Julian Assange (foto Ap, via LaPresse)

editoriali

Serve essere garantisti anche con Assange

Redazione

Democrazia vuol dire riservare un trattamento equo anche ai nemici della democrazia

I giudici dell’Alta corte di Londra hanno rinviato al 20 maggio il verdetto sull’estradizione di Julian Assange, il fondatore di Wikileaks, accusato dagli Stati Uniti di aver violato il National Espionage Act, la legge nazionale sullo spionaggio, e di aver diffuso documenti segreti mettendo a rischio la vita di un gran numero di persone. Su Assange, negli Stati Uniti, pendono diciotto capi di imputazione, la condanna può arrivare a 175 anni di carcere, ma attualmente è detenuto in un carcere di massima sicurezza a Belmarsh, in Gran Bretagna. Le autorità britanniche lo arrestarono nel 2019, in quel periodo Assange si trovava nell’ambasciata dell’Ecuador, dove aveva goduto per sette anni dell’immunità diplomatica.
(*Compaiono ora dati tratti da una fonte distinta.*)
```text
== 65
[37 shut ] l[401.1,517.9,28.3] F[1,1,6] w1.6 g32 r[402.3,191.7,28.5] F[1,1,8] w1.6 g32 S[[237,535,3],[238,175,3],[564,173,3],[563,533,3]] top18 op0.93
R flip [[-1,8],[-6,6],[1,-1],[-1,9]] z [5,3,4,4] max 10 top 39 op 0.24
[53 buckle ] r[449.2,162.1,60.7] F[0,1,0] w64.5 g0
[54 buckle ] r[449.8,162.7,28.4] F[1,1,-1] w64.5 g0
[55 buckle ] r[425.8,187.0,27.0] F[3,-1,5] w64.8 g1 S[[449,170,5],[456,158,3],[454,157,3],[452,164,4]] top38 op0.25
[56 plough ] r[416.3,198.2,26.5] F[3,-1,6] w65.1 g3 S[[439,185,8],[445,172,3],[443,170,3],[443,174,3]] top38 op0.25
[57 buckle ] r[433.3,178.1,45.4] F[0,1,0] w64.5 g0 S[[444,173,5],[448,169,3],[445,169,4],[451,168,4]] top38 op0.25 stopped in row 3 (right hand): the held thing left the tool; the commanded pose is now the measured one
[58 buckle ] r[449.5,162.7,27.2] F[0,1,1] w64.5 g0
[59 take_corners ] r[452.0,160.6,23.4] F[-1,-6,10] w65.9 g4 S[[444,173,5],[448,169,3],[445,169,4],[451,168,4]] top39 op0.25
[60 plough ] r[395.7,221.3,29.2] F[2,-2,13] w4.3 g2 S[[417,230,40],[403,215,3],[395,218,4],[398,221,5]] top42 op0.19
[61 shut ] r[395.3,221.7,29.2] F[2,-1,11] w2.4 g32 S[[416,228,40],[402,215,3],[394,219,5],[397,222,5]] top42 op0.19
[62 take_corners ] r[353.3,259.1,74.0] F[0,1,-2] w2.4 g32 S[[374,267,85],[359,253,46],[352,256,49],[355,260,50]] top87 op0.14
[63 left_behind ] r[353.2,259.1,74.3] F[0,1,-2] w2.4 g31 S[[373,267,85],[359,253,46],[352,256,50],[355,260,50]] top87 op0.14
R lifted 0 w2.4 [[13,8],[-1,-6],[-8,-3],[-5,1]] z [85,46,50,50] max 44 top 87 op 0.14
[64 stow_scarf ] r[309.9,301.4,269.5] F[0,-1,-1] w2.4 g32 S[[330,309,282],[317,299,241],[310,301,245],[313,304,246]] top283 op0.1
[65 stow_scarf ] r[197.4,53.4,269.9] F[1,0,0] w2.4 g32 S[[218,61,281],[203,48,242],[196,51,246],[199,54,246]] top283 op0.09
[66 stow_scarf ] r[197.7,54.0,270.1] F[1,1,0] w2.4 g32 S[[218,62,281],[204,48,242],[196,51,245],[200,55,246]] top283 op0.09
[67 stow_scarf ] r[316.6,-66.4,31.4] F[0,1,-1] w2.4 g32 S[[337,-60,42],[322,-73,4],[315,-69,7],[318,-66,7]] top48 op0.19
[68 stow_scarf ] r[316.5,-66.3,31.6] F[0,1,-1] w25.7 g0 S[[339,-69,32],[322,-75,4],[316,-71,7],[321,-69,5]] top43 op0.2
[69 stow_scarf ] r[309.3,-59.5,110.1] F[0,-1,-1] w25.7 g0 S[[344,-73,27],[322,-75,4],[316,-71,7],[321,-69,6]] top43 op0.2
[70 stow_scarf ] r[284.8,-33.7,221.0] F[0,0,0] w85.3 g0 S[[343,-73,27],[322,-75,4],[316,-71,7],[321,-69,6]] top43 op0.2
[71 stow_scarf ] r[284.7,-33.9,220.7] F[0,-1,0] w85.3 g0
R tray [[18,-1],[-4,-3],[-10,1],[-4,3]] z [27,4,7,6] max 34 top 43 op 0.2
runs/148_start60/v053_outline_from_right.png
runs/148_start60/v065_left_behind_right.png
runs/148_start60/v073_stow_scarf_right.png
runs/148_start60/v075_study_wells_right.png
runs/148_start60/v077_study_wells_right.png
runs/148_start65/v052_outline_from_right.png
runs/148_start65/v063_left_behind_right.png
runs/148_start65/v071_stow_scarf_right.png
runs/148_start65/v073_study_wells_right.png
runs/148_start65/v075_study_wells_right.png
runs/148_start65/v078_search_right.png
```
Adesso, la Corte britannica ha concesso l’appello contro l’estradizione e ha chiesto agli Stati Uniti di fornire alcune garanzie in caso il detenuto venga consegnato alla giustizia americana. I giudici hanno dato a Washington tre settimane per assicurare che, se sarà estradato, Assange non rischierà la pena di morte e saranno rispettati i princìpi del Primo emendamento sulla libertà di parola. La decisione dei giudici britannici mostra quanto sia dettagliata e precisa la giustizia di Londra e pone fine a tutto le lamentele vittimistiche di coloro che hanno deciso di rendere Julian Assange il simbolo della libertà di informazione. Nel caso di Assange si è parlato di trattamenti disumani, si è messo in dubbio il valore della democrazia britannica, la sua capacità di prendere una decisione nel rispetto dei diritti di un detenuto. La sentenza dei giudici di Londra toglie ogni argomento a chi chiama Assange vittima o martire. Vale tanto per i dubbiosi in buona fede, quanto per  i piagnistei e le isterie di chi confonde, in mala fede, le democrazie con i regimi e viceversa.